The Orissa privatisation was a thoughtless exercise, which enabled the state government to earn a windfall income that should have been used for investment in the sector. The Delhi privatisation, however, was a carefully thought out exercise and has saved the Delhi government huge sums of money incurred as losses under state ownership, and the quality of supply has also improved. But Bombay distribution has been in private hands for almost a century now and Bombay has had the best quality of supply. This is verified by the almost total absence of inverters in Bombay, ubiquitous in other places.

Commending MERC for inviting expressions of interest for selection of a power distributor in Bombay in place of BSES, as has been done by Noor Mohammad (FE, November 1), ignores the many other issues that must be tackled before this can be done. Calling for choice at the retail level for consumers requires that supply is abundant. Licensing of multiple players in the same circles to ensure choice ignores the need for infrastructure. Complaining about rising electricity tariffs in Delhi and Bombay because of suspect accounts filed by private companies is libellous. In the power sector, even well-to-do consumers want electricity prices to remain static despite rising costs of fuel, labour, equipment etc. Electricity prices cannot be held back unless the government subsidises prices. Private investors look for returns and cannot hold back prices if costs are rising.

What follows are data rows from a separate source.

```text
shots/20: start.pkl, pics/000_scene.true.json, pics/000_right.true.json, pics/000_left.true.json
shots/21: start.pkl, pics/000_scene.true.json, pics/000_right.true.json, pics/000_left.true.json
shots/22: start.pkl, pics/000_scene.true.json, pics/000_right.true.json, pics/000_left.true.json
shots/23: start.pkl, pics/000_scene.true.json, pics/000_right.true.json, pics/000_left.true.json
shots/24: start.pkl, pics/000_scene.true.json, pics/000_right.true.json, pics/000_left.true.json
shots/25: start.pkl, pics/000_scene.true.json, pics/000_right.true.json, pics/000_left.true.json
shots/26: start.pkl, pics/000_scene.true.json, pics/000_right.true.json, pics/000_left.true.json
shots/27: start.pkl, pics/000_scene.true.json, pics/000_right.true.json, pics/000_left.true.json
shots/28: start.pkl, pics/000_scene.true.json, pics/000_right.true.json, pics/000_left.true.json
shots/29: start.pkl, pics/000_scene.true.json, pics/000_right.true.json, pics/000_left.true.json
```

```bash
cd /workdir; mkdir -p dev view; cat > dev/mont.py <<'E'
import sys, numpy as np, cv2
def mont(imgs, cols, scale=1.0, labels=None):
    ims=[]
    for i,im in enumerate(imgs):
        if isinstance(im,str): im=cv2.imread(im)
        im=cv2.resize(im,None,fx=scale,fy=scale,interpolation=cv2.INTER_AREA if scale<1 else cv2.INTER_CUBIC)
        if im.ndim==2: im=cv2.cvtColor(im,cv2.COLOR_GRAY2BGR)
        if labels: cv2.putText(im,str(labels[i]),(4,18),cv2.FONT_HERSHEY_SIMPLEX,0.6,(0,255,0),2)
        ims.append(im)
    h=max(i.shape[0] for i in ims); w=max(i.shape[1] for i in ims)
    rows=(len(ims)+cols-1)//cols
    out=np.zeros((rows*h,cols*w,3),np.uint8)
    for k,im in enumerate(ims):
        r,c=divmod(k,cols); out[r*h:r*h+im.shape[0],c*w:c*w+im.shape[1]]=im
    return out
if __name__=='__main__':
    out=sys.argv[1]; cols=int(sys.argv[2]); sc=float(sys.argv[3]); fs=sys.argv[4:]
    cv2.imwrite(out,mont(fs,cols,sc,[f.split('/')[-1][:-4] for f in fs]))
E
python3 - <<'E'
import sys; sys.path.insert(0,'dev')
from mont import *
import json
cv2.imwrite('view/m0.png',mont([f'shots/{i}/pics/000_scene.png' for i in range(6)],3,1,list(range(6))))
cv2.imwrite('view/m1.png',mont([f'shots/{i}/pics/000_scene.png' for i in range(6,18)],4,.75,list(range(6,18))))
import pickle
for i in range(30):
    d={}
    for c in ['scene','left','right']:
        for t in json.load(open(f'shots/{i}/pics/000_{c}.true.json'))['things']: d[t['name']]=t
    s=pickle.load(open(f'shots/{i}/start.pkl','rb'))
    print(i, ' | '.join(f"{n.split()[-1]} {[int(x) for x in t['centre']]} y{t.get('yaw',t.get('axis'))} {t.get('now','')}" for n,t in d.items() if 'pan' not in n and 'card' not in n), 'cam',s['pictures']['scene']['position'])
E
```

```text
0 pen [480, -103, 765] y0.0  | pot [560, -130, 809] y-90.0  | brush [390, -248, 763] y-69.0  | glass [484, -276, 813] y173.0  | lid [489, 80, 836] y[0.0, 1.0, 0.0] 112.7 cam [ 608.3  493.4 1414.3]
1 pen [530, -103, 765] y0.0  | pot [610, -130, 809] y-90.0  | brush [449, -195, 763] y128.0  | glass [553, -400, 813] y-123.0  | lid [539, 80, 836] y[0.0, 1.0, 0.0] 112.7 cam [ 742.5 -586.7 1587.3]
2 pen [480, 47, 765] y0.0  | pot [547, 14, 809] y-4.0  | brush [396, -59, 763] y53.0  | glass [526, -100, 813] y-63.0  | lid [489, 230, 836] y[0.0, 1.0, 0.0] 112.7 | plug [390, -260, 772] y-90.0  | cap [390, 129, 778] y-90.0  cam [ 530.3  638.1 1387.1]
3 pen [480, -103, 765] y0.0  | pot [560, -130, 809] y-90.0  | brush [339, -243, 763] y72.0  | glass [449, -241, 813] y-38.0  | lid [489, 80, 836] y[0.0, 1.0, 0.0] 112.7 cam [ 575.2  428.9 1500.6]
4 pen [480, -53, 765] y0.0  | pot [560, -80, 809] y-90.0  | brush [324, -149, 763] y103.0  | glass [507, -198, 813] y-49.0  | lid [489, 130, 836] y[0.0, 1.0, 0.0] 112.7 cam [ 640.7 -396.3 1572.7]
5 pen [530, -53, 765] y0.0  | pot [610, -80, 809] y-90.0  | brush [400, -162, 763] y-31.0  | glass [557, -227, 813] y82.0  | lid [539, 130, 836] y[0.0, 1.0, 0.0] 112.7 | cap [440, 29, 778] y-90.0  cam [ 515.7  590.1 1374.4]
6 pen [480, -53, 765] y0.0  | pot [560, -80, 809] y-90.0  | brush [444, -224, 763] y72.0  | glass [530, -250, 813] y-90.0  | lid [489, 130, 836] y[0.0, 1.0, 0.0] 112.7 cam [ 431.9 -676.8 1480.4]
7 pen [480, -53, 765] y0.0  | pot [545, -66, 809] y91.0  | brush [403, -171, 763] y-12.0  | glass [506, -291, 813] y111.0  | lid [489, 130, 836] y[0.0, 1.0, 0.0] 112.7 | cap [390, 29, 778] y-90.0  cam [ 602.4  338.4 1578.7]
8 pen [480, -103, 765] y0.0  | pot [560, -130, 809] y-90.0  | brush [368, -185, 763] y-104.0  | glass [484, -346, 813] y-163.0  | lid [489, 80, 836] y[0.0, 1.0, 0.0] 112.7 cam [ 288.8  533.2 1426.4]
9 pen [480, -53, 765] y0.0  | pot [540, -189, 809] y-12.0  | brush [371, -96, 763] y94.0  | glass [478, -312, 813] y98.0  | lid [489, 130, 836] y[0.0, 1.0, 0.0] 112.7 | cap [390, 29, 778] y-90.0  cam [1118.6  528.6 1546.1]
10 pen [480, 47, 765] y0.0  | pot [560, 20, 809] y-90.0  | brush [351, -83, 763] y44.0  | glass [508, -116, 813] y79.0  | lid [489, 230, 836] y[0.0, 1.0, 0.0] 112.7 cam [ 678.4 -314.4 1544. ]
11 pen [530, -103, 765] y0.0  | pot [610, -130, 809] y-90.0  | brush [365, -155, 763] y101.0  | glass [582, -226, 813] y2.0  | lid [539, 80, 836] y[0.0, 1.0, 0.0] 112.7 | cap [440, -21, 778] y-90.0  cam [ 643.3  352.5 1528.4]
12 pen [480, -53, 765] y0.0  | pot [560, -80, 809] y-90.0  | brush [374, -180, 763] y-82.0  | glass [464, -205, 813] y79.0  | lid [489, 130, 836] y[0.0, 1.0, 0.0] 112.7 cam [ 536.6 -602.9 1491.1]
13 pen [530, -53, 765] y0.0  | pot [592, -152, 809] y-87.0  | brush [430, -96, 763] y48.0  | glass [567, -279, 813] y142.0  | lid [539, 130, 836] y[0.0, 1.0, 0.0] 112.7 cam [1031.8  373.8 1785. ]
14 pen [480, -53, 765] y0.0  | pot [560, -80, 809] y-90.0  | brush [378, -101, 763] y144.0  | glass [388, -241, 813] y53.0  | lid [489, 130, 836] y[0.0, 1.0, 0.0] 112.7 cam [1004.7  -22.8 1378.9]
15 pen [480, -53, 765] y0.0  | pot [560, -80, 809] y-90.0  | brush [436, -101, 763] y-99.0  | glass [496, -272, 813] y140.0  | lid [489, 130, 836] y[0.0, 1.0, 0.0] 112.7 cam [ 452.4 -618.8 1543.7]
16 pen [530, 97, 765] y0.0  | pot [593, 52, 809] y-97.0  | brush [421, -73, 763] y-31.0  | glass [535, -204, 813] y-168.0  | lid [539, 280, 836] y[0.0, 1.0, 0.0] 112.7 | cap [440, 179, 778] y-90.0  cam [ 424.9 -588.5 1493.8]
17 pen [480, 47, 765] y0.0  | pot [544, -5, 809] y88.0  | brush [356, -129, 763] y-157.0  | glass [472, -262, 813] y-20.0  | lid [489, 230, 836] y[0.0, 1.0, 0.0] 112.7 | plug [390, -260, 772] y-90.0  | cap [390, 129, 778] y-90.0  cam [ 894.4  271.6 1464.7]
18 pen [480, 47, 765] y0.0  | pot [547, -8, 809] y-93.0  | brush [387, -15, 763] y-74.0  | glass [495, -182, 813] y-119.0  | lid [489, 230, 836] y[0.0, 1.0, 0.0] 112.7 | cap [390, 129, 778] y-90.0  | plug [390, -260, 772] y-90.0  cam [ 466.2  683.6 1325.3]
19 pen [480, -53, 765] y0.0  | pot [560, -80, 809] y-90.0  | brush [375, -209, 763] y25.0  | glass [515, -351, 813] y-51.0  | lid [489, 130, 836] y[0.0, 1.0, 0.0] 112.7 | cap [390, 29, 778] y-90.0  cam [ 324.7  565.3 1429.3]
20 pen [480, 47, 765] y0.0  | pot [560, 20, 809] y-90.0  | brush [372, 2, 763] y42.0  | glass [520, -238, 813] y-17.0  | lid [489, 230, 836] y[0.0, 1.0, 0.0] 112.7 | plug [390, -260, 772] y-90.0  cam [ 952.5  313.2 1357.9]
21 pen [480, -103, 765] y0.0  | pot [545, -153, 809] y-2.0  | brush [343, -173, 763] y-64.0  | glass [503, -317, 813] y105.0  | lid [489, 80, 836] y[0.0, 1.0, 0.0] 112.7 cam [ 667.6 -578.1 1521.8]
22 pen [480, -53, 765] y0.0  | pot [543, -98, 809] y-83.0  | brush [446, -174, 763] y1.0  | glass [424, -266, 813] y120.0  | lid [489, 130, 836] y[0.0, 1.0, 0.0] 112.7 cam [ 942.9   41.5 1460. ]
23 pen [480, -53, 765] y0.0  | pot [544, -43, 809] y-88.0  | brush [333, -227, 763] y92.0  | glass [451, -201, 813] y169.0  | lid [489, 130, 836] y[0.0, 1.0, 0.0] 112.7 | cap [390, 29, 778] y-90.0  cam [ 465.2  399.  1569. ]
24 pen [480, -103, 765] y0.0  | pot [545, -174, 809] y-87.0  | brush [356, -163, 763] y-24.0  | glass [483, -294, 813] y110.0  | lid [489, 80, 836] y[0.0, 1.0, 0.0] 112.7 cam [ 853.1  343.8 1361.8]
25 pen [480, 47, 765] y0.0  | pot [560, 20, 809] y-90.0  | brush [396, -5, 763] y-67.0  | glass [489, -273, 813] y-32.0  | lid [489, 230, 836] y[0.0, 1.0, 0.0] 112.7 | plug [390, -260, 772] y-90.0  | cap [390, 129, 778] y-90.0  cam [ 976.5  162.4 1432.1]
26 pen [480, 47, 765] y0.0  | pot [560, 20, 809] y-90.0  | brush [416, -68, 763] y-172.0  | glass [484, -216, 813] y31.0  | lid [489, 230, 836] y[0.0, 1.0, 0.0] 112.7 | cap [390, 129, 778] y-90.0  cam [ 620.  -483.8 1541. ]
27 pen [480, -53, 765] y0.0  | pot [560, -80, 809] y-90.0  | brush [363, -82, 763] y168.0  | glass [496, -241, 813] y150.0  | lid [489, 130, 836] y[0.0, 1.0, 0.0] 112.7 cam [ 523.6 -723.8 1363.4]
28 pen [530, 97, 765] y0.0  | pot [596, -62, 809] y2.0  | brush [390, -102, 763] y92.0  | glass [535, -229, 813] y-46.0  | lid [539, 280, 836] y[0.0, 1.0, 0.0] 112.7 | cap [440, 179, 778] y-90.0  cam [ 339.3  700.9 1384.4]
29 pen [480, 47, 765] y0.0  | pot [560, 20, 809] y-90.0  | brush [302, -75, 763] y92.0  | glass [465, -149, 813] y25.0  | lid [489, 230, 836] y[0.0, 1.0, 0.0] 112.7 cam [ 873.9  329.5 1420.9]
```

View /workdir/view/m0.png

Despite cross-subsidies, the losses of state electricity boards have been rising and are now expected to touch Rs 60,000 crore. State governments are unable to provide the services that they should to citizens because so much of their resources are going towards keeping electricity tariffs low. Many regulators help this by denying legitimate expenses to private and public distributing companies. They keep these expenses in suspense as ?regulatory assets?, which deprives the company of revenue for expenditure incurred, and of cash; worse still, the distributor pays income tax on revenues he has not received.

Mumbai was supplied mainly by one generating company, almost from the inception of electricity distribution. MERC, a few years ago, allowed the three distributors to enter each other?s territories for distribution but did not ensure that the largest supplier would continue to supply as he did in the past. What was being supplied to Mumbai was sold at greater profit outside Mumbai. Further, in much of India, a large number of low-income households are supplied electricity at low or below cost and the loss is recovered from the better-off and industrial consumers. This is the cross-subsidy. When MERC offered choice, this model was broken and the better-off customers were taken away, making the distributor bear the burden of subsidising the poor; MERC had not resolved the issue of cross-subsidy when it offered choice to customers. There is also the question of the infrastructure of distribution wires, sub-stations. The regulator has to compel the owners of the distribution infrastructure to allow the use of their wires by competitors who get away with paying a small rent but do not incur capital costs.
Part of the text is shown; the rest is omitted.